Als Erfinder der fraktalen Geometrie hat Benoît Mandelbrot das geschafft, was den meisten Wissenschaftlern versagt bleibt: Seine Theorie wurde populär. Doch das ist nicht nur ihrer Genialität, sondern auch einer geschickten Öffentlichkeitsarbeit Mandelbrots zu verdanken, berichtet die Technologiezeitschrift Technology Review in einem Mandelbrot-Porträt in ihrer neuen Ausgabe.

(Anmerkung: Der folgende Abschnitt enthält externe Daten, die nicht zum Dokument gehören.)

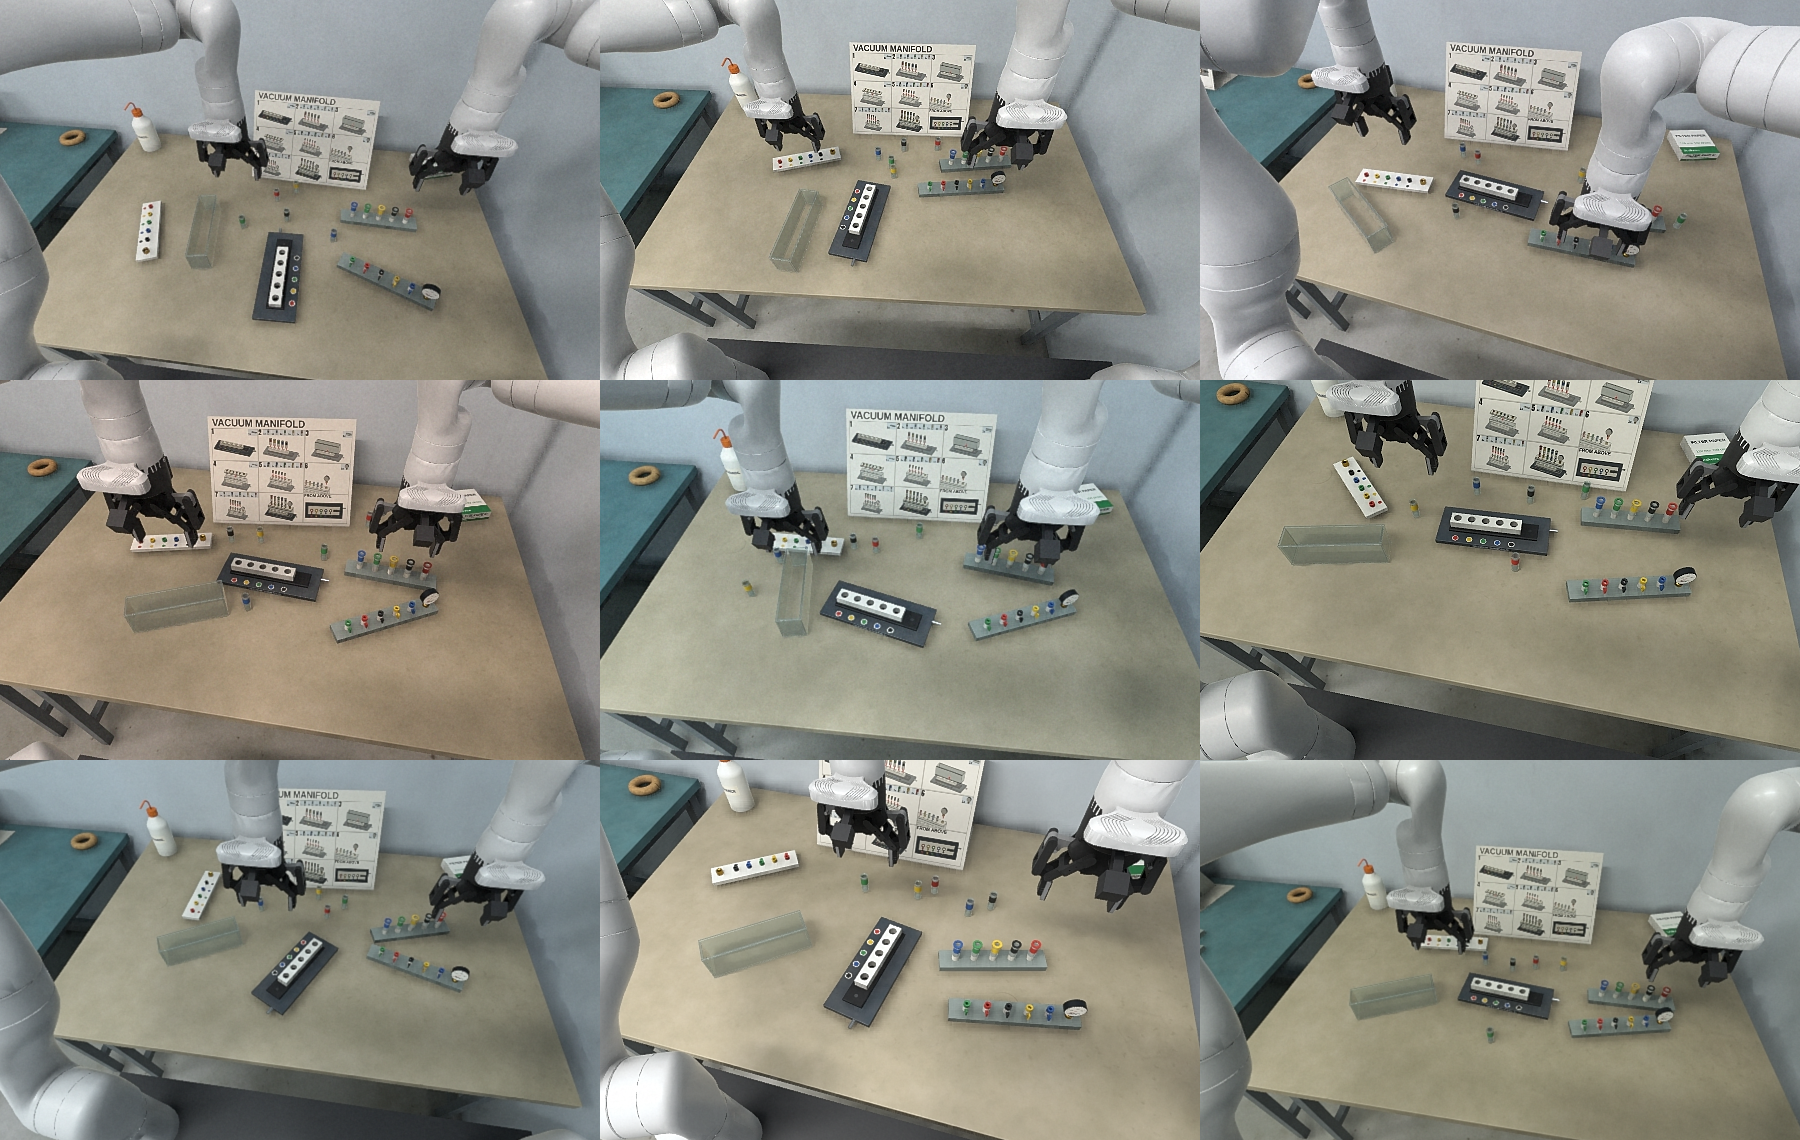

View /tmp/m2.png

Die fraktale Geometrie lieferte vielen Wissenschaftlern ein Werkzeug, mit dem sie alte Probleme in ein neues Licht rücken konnten: Strömungstechniker gewannen unerwartete Einsichten in die Entstehung von Turbulenzen, Kosmologen verstanden die Anordnung von Sternenhaufen besser und Mediziner erkannten Muster in Herzrhythmus-Störungen. Eine grafische Repräsentation der Theorie sorgte dafür, dass selbst Privatleute von ihr fasziniert waren: Mandelbrots "Apfelmännchen" fanden den Weg auf T-Shirts und Poster.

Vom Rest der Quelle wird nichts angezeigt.